How might these titles reveal something different about a well-known past typified by the easy juxtapositions of conquerors and conquered, winners and victims, colonizers and colonized, masters and slaves? Stated differently, in the contemporary African and its related diasporic imaginary, but also among scholars of colonial slavery, the foundational premise resides in the abject and violated body of the enslaved, the object unmoored and alienated from all preexisting social ties. Dominance resulting in objectification, always already conceived as secular in form, did not engender an inquiry into a previous status. For this reason, the process of enslavement foreclosed an engagement with the past, thus constituting the slave as an epistemic object of the here, now, and future. Simply stated, a master was a master and a slave a slave.

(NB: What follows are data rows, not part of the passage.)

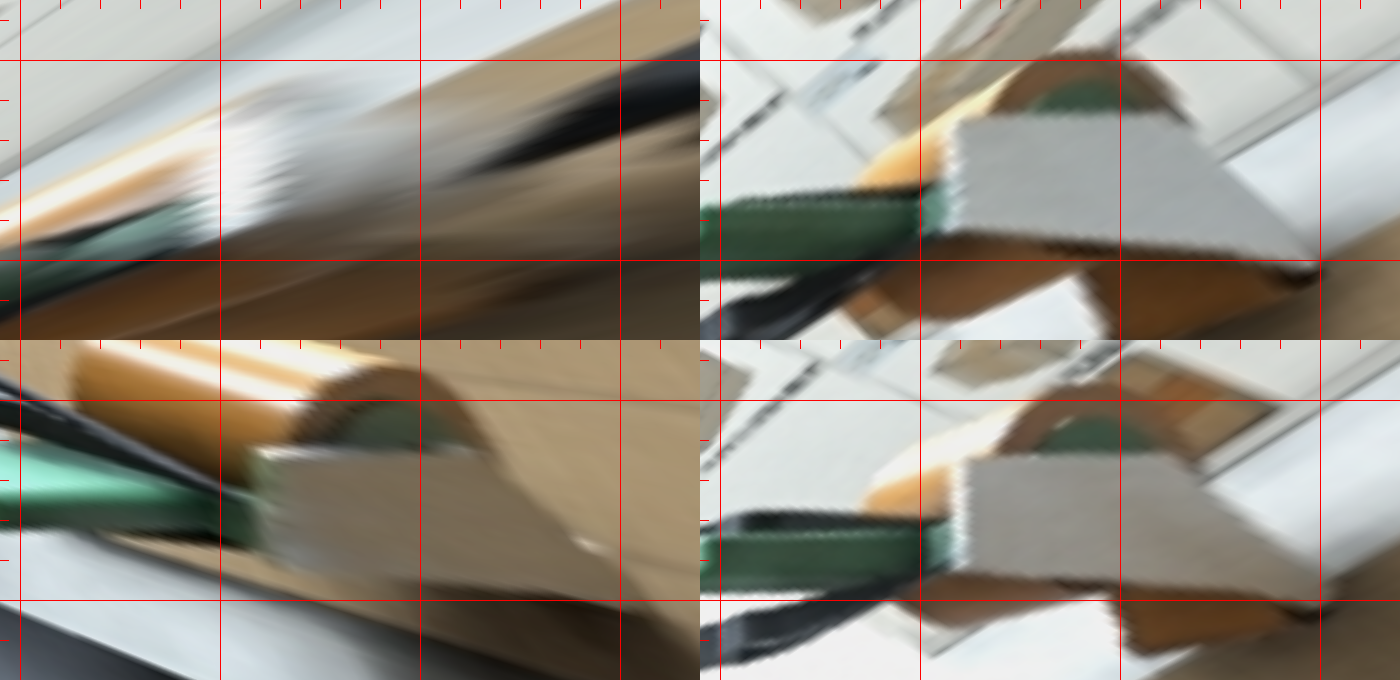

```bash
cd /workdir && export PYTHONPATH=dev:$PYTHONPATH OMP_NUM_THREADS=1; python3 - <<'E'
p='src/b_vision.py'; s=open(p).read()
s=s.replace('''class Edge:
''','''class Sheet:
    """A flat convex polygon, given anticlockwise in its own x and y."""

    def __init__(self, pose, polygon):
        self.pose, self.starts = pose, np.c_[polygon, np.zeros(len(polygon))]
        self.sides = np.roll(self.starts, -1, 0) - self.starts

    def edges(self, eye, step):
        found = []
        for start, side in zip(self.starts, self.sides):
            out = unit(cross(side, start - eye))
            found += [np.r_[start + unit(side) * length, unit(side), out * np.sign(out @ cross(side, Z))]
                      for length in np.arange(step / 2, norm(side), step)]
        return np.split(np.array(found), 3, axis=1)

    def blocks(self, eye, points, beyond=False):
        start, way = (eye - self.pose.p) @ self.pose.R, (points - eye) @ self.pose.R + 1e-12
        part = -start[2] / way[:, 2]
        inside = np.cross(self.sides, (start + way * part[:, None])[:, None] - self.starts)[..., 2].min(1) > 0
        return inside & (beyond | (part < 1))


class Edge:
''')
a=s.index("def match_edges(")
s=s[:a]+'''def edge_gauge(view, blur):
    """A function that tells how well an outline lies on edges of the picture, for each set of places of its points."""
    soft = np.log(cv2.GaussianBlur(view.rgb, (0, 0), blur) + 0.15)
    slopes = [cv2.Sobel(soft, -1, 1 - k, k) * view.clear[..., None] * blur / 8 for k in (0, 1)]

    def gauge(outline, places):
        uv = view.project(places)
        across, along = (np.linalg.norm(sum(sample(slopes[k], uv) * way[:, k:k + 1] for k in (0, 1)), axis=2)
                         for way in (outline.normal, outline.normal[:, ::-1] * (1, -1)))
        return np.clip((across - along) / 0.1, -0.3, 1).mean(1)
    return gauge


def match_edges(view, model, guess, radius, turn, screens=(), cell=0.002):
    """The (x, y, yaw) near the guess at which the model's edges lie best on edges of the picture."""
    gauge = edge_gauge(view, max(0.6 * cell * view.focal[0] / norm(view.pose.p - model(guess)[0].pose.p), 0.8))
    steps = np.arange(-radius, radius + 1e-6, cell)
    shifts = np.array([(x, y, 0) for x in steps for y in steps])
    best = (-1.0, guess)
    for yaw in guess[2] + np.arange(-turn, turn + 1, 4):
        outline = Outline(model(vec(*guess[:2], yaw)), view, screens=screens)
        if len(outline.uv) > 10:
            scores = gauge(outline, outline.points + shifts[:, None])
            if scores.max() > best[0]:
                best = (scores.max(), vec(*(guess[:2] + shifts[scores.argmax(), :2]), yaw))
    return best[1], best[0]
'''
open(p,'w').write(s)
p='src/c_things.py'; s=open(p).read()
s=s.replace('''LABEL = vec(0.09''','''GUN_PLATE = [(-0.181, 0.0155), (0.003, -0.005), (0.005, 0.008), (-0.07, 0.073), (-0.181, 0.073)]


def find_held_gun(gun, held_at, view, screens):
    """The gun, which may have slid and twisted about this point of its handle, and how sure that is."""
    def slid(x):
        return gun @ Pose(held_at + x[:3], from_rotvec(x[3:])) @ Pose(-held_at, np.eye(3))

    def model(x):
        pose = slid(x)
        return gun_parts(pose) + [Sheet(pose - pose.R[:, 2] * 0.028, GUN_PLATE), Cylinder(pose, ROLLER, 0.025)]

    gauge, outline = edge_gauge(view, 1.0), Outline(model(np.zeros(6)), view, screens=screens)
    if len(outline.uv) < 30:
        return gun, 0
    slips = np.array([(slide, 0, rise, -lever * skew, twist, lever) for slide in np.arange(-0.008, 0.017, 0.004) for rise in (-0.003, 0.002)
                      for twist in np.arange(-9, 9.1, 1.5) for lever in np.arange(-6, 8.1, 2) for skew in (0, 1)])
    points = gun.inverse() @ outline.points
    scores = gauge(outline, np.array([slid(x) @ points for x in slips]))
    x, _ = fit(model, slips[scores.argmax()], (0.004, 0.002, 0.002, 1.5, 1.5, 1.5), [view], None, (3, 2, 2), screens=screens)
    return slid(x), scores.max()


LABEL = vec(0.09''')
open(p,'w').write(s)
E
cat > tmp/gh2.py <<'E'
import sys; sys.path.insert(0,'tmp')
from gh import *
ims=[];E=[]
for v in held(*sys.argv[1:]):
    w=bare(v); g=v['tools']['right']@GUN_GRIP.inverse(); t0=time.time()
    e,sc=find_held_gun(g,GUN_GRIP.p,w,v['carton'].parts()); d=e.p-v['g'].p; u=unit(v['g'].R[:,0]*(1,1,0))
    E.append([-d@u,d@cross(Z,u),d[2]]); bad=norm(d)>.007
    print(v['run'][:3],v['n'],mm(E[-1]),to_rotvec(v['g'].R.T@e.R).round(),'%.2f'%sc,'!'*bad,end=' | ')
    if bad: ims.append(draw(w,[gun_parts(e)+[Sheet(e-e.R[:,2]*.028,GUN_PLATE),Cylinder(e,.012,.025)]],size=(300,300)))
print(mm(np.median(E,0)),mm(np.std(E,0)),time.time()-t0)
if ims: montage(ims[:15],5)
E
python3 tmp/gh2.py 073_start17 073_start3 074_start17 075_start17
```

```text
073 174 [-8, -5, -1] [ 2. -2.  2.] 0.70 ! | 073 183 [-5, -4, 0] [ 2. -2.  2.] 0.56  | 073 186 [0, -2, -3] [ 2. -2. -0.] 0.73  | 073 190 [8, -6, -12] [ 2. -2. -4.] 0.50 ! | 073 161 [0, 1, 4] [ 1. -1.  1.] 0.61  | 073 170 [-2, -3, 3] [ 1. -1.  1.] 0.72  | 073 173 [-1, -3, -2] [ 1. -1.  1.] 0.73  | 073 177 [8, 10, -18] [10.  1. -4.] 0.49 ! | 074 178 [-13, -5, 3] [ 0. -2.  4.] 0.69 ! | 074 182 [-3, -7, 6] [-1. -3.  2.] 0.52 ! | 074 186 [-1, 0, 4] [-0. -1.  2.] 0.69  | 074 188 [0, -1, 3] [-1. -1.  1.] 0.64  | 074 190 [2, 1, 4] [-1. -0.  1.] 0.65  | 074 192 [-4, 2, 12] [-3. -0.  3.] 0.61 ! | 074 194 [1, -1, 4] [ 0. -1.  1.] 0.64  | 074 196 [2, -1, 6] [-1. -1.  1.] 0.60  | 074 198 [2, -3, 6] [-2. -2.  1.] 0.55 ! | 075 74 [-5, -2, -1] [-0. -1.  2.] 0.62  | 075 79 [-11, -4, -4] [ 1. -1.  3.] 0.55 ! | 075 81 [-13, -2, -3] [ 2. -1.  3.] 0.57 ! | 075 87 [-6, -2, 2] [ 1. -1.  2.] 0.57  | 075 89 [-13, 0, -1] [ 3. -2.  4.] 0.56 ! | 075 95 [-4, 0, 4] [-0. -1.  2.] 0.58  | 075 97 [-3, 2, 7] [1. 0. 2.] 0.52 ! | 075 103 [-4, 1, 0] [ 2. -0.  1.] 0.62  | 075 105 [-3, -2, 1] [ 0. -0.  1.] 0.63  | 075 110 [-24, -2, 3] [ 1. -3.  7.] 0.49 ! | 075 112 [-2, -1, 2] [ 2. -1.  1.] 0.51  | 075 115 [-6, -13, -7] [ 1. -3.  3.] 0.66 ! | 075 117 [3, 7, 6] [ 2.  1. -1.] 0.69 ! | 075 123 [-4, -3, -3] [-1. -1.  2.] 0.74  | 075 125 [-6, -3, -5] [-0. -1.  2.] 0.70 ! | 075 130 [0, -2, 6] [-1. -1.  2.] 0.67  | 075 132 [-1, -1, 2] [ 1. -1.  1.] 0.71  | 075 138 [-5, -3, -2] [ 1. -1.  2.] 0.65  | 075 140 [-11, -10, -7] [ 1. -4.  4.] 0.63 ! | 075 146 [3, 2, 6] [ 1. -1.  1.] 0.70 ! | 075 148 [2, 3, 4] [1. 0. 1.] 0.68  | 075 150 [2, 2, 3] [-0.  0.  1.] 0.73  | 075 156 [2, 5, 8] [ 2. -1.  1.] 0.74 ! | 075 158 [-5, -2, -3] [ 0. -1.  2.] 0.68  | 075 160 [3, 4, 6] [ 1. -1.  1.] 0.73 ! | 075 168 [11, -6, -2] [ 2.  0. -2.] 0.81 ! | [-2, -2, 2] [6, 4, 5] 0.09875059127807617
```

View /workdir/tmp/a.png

But language matters, and as a historian of Africans, I was keen on knowing if the use of royal terminology in the texts before me was related to a grammar of politics that perhaps informed Europes encounter with Africa and the subsequent histories that unfolded. The answer to this query resides in what follows. At its core, this book asks what role, if any, did the acknowledged existence of politics in Africa play in shaping early modern European expansionto which a final related question has been appended: how might this political grammar be illustrative of pasts that have been lost under the subsequent weight of successive colonial impositions and our restricted political imagination?
The terminology used in the letters allowed me to conceive of the pervasiveness with which European chroniclers and travel writers used Iberian royal tropes to describe the earliest encounters with Africans. Royalty saturated the landscape. With this awareness, I re-immersed myself in the familiar travelogues and chronicles describing the European encounter with Africa. It was immediately clear that the terminology formed a corpus, a register if you will, questioning the idea of European apotheosis that, in turn, telescoped the emergence and dominance of a slave trade mediated by commodification in which tenuous relations were market driven. In pondering the ubiquitous use of royal terminology, I asked if one could read this phenomenon as an acknowledgment of African sovereignty that was simultaneously constitutive of early modern Iberian imperial statecraft. Incessantly focused on the Europeans pervasive deployment of royal terminology in reference to African sovereigns, I intentionally relied on the narrative literature, composed of chronicles and travelogues, that has been foundational to framing the earliest encounter between Africans and Europeans. In the extant documents, I glimpsed traces of a past that tacked between African and European history, which begged for a reconsideration of the New Worlds origin story of blackness, the early modern African diaspora, and Atlantic history.